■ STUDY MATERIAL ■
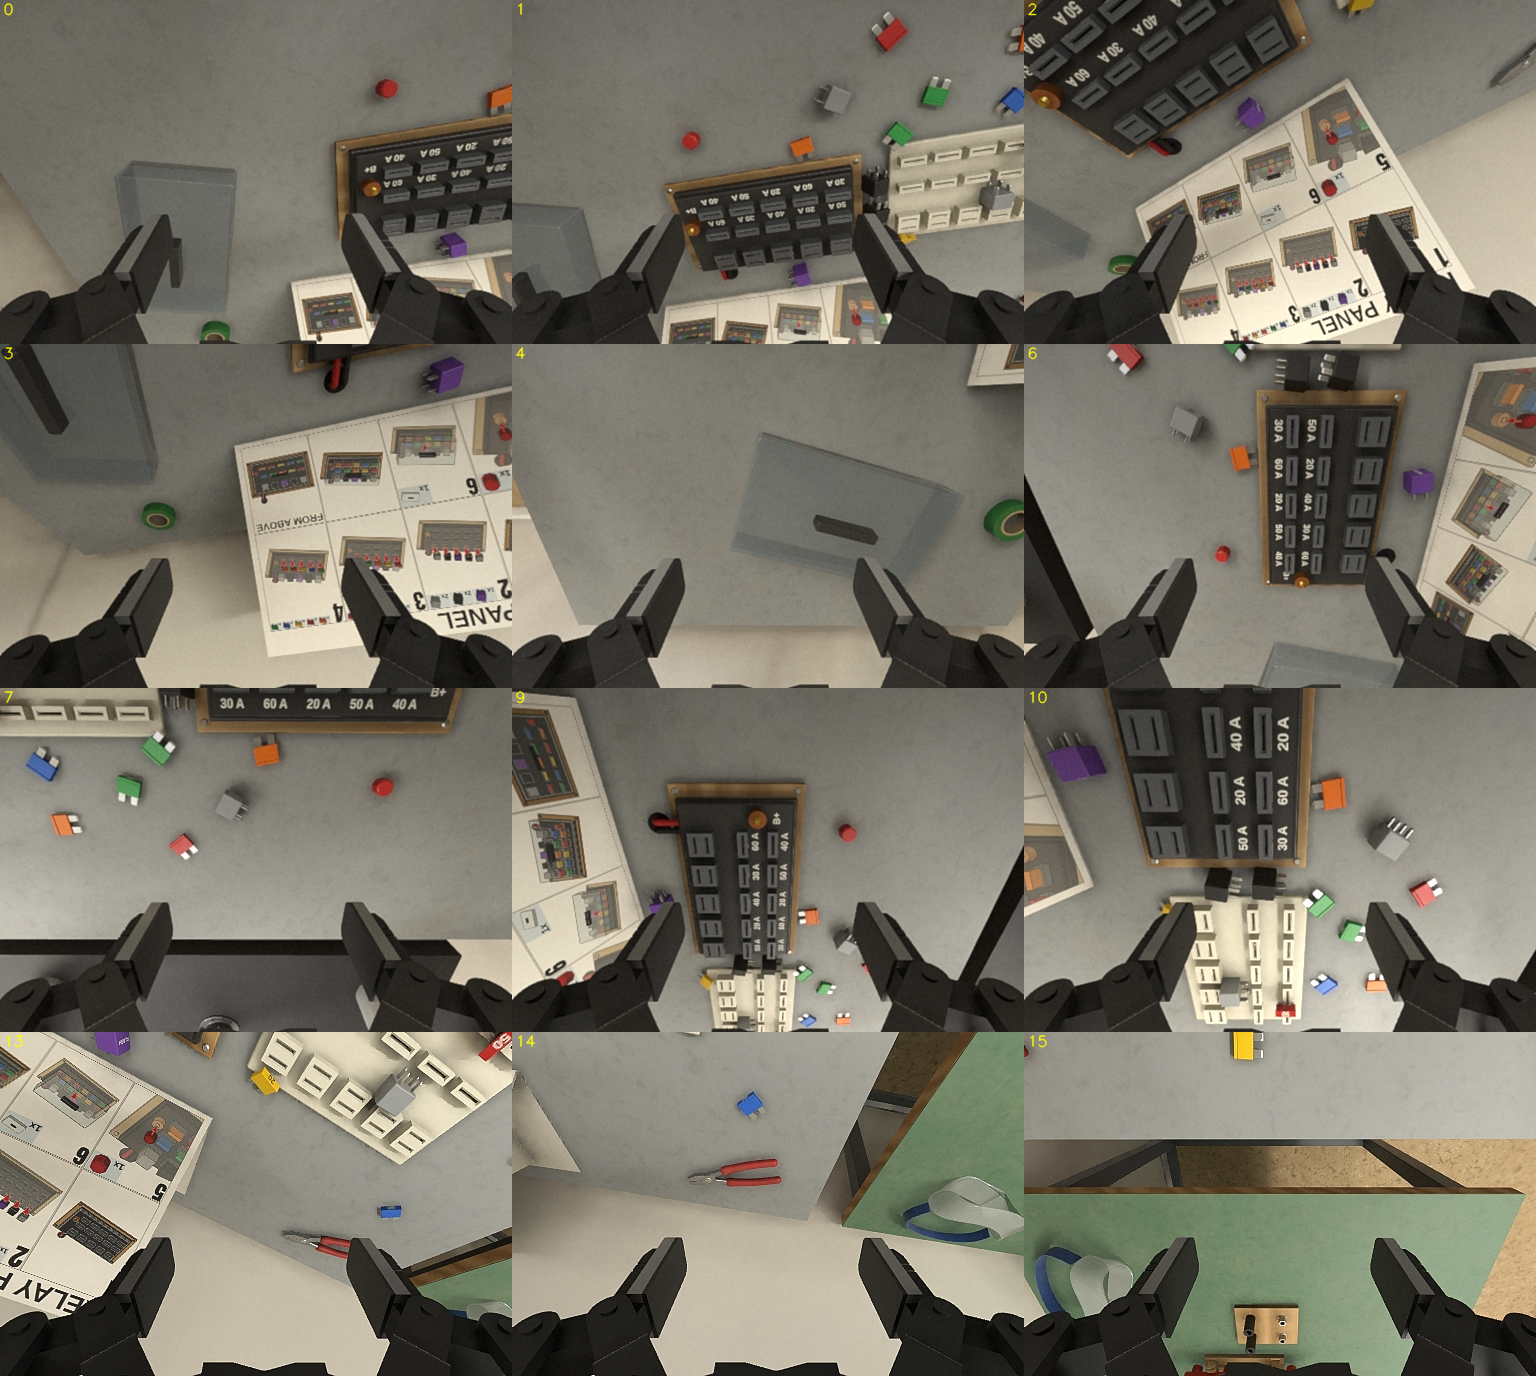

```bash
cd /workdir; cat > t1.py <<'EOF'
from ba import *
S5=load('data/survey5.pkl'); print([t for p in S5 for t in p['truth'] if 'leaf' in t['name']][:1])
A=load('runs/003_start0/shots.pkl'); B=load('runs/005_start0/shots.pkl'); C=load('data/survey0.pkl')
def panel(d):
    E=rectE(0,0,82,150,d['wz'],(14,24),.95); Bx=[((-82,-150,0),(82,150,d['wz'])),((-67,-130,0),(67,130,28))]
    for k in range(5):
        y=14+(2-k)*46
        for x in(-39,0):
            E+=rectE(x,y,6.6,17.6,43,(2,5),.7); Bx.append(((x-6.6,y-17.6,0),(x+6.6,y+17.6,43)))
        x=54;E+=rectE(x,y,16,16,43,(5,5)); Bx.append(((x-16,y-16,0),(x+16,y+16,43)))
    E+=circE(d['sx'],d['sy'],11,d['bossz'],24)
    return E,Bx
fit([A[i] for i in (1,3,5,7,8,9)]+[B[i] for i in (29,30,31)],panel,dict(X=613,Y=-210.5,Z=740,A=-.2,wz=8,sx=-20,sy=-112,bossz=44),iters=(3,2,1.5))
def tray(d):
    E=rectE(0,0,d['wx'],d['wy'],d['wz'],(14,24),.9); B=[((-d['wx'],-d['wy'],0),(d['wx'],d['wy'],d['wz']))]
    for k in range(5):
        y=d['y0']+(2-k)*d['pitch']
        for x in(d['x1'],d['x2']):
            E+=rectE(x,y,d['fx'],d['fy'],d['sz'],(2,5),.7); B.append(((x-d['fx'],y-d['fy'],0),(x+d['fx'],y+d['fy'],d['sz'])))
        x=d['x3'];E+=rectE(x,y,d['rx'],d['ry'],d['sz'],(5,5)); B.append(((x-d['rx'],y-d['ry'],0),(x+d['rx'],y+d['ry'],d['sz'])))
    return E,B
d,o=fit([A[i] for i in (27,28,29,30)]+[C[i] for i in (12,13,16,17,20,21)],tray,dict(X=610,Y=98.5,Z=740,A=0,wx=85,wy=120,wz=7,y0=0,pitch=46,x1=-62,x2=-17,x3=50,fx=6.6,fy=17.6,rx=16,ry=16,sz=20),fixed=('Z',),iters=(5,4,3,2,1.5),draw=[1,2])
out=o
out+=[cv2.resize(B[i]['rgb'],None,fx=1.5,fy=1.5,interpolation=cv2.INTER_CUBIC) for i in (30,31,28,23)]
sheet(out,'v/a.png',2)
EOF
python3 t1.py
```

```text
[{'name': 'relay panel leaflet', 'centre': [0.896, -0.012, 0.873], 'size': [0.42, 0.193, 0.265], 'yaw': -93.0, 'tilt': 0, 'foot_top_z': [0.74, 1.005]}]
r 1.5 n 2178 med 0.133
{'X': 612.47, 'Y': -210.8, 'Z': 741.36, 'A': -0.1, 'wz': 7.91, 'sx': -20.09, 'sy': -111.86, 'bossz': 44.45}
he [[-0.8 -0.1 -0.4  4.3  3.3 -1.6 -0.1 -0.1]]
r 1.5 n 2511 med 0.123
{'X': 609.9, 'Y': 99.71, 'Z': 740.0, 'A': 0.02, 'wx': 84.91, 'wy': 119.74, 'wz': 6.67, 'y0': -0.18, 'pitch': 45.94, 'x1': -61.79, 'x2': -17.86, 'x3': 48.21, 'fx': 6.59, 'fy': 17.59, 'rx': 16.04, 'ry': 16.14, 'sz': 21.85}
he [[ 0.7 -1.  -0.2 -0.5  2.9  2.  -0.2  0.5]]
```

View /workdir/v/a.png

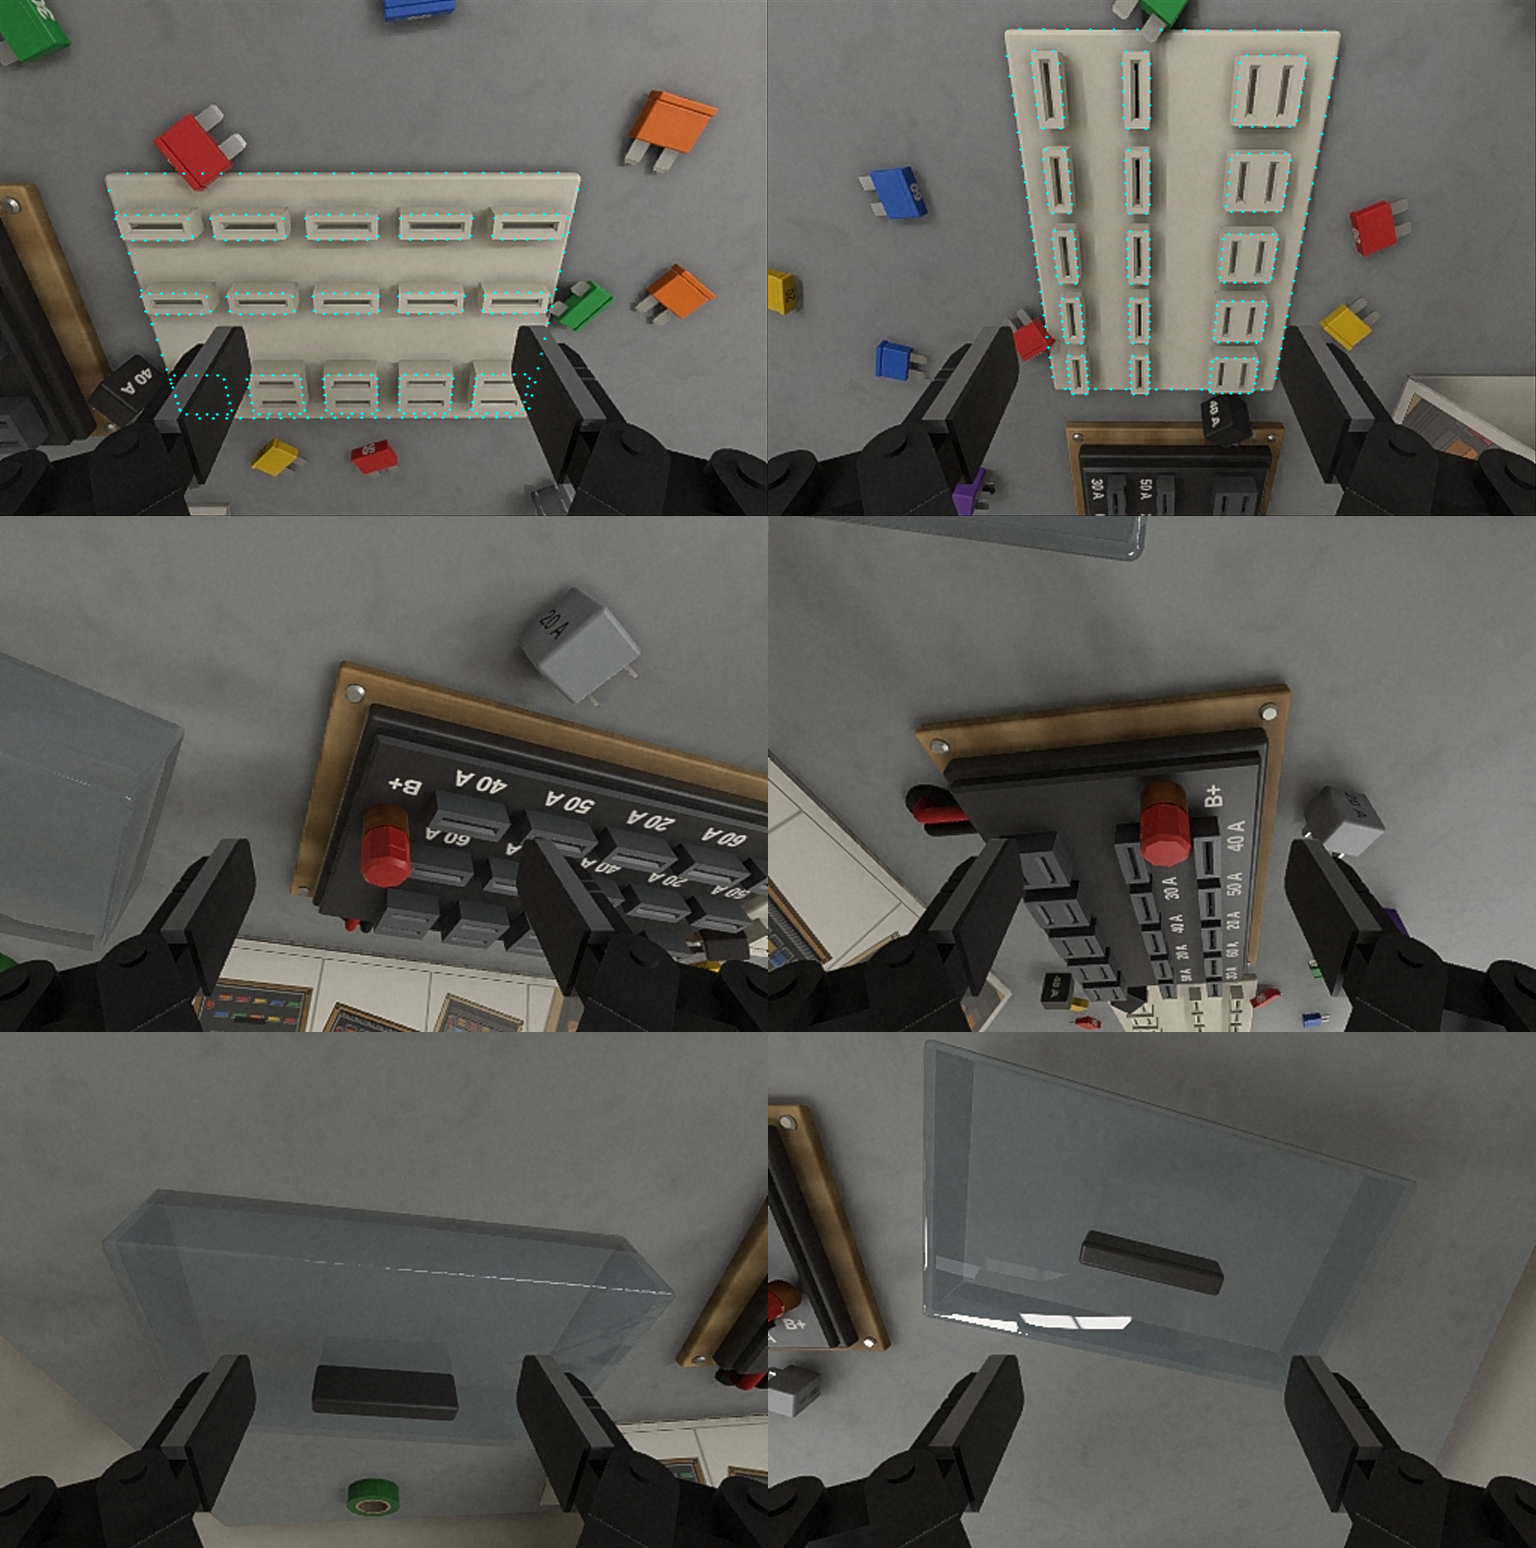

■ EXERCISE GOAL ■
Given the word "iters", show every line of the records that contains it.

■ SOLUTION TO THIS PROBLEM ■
fit([A[i] for i in (1,3,5,7,8,9)]+[B[i] for i in (29,30,31)],panel,dict(X=613,Y=-210.5,Z=740,A=-.2,wz=8,sx=-20,sy=-112,bossz=44),iters=(3,2,1.5))
d,o=fit([A[i] for i in (27,28,29,30)]+[C[i] for i in (12,13,16,17,20,21)],tray,dict(X=610,Y=98.5,Z=740,A=0,wx=85,wy=120,wz=7,y0=0,pitch=46,x1=-62,x2=-17,x3=50,fx=6.6,fy=17.6,rx=16,ry=16,sz=20),fixed=('Z',),iters=(5,4,3,2,1.5),draw=[1,2])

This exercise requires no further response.